GAINESVILLE, Fla. — The PBS NOVA documentary “First Flower,” featuring Florida Museum of Natural History paleobotanist David Dilcher, recently bloomed on screen in Milan, Italy, at the Vedere la Scienza Festival, an international festival celebrating science-themed media.

“’First Flower’ looks at questions regarding the nature of the first flowers on earth, and also the beautiful diversity of living flowers in the mountains of south central China,” said Dilcher, a member of the National Academy of Sciences. “The beauty of the flowers featured and the intrigue of looking for the origin of flowering plants, and how they are related to one another, makes this a film that people enjoy. It’s a film everyone can learn something from.”

“First Flower,” which aired at the festival April 2, depicts Dilcher’s work, along with his colleague Sun Ge of Jilin University in Changchun, China. Together, the researchers described a 125-million-year-old fossil flowering plant they named Archaefructus liaoningensis, which means “ancient fruit from Liaoning Province of northeast China.”

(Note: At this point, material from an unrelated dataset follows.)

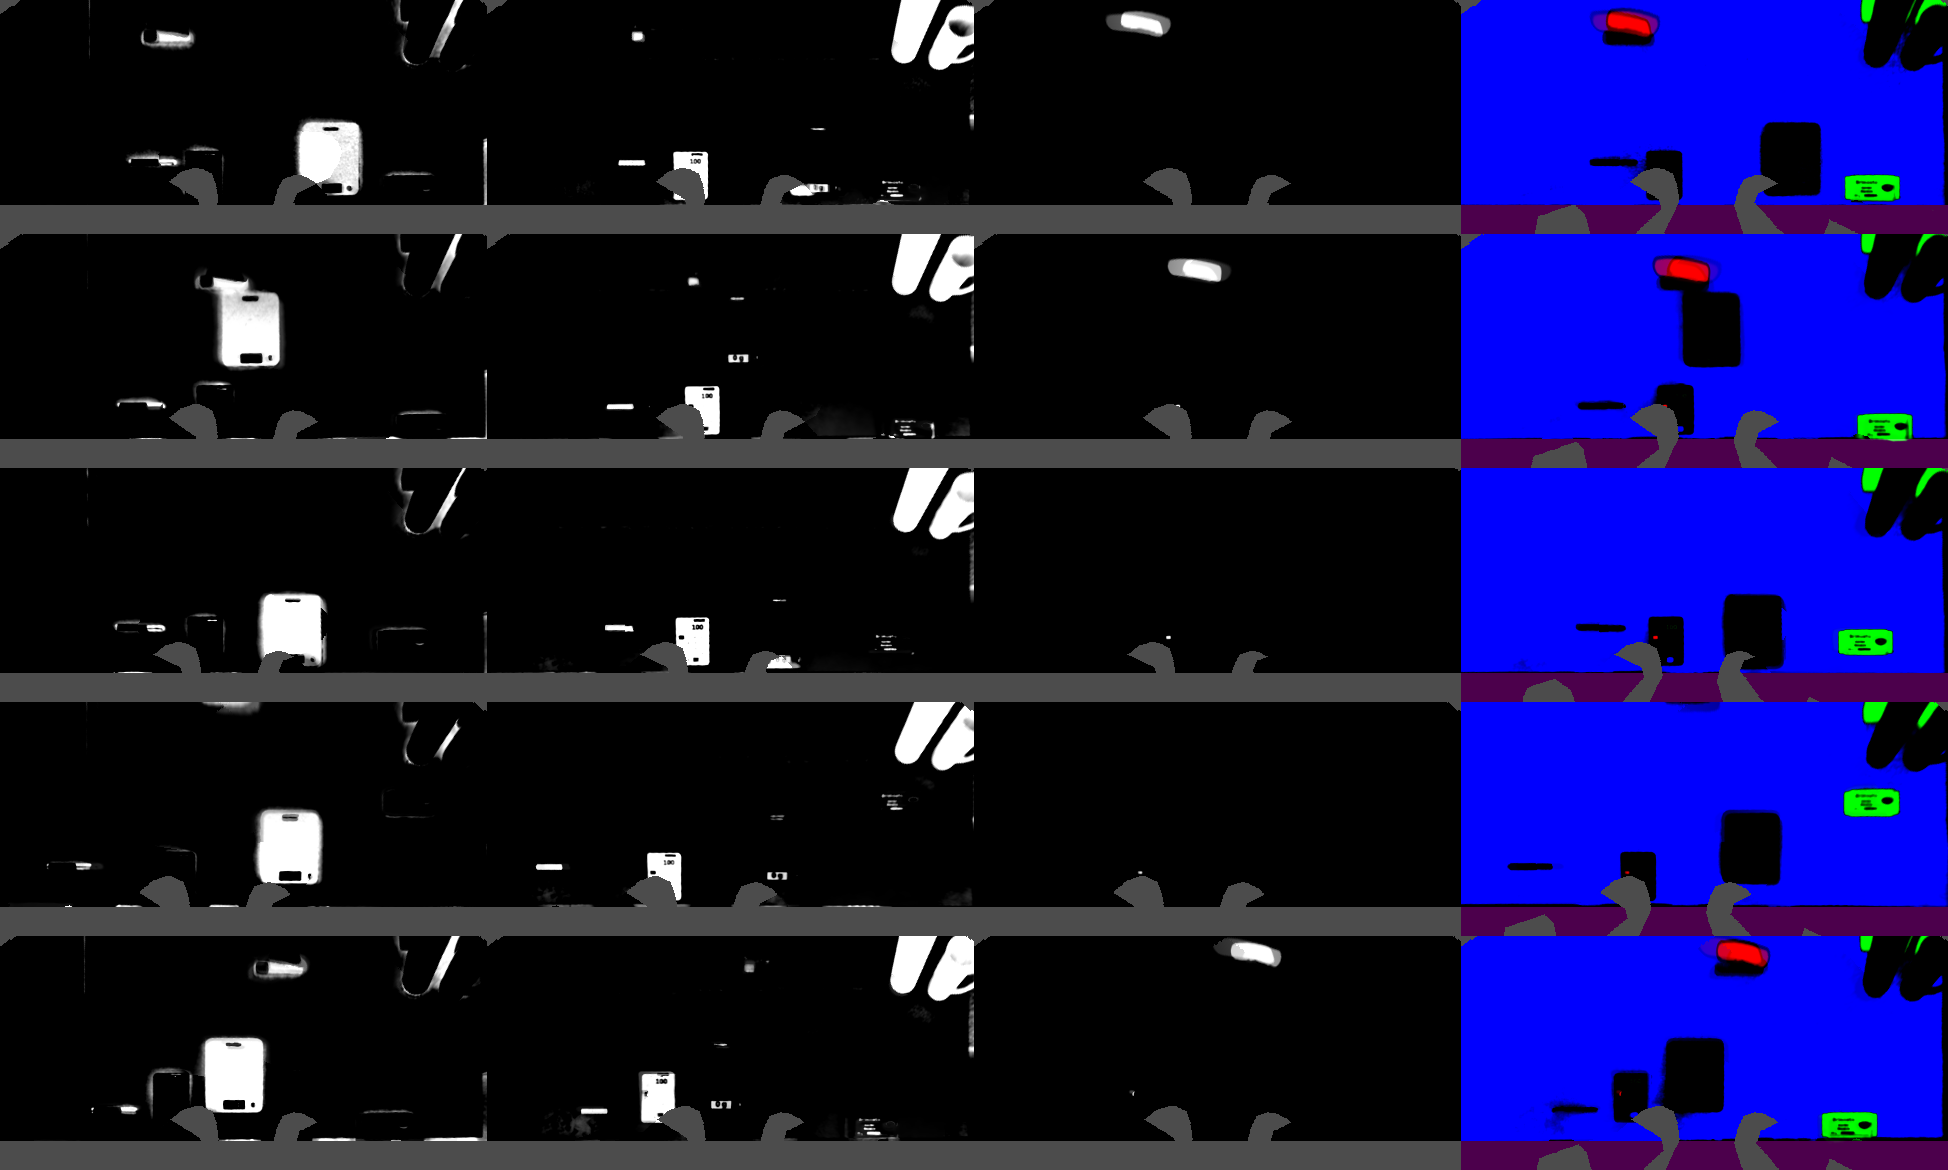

Features of the plant’s seed-containing fruits led Dilcher to conclude it was one of the earliest forms of flowering plants. The journal “Science” featured Dilcher’s research on its cover in 1998 and 2002.

Pamela and Doug Soltis, Florida Museum researchers who study plant and flower DNA in order to understand the evolutionary origins and relationships between flowers and flowering plants, also are interviewed in “First Flower.”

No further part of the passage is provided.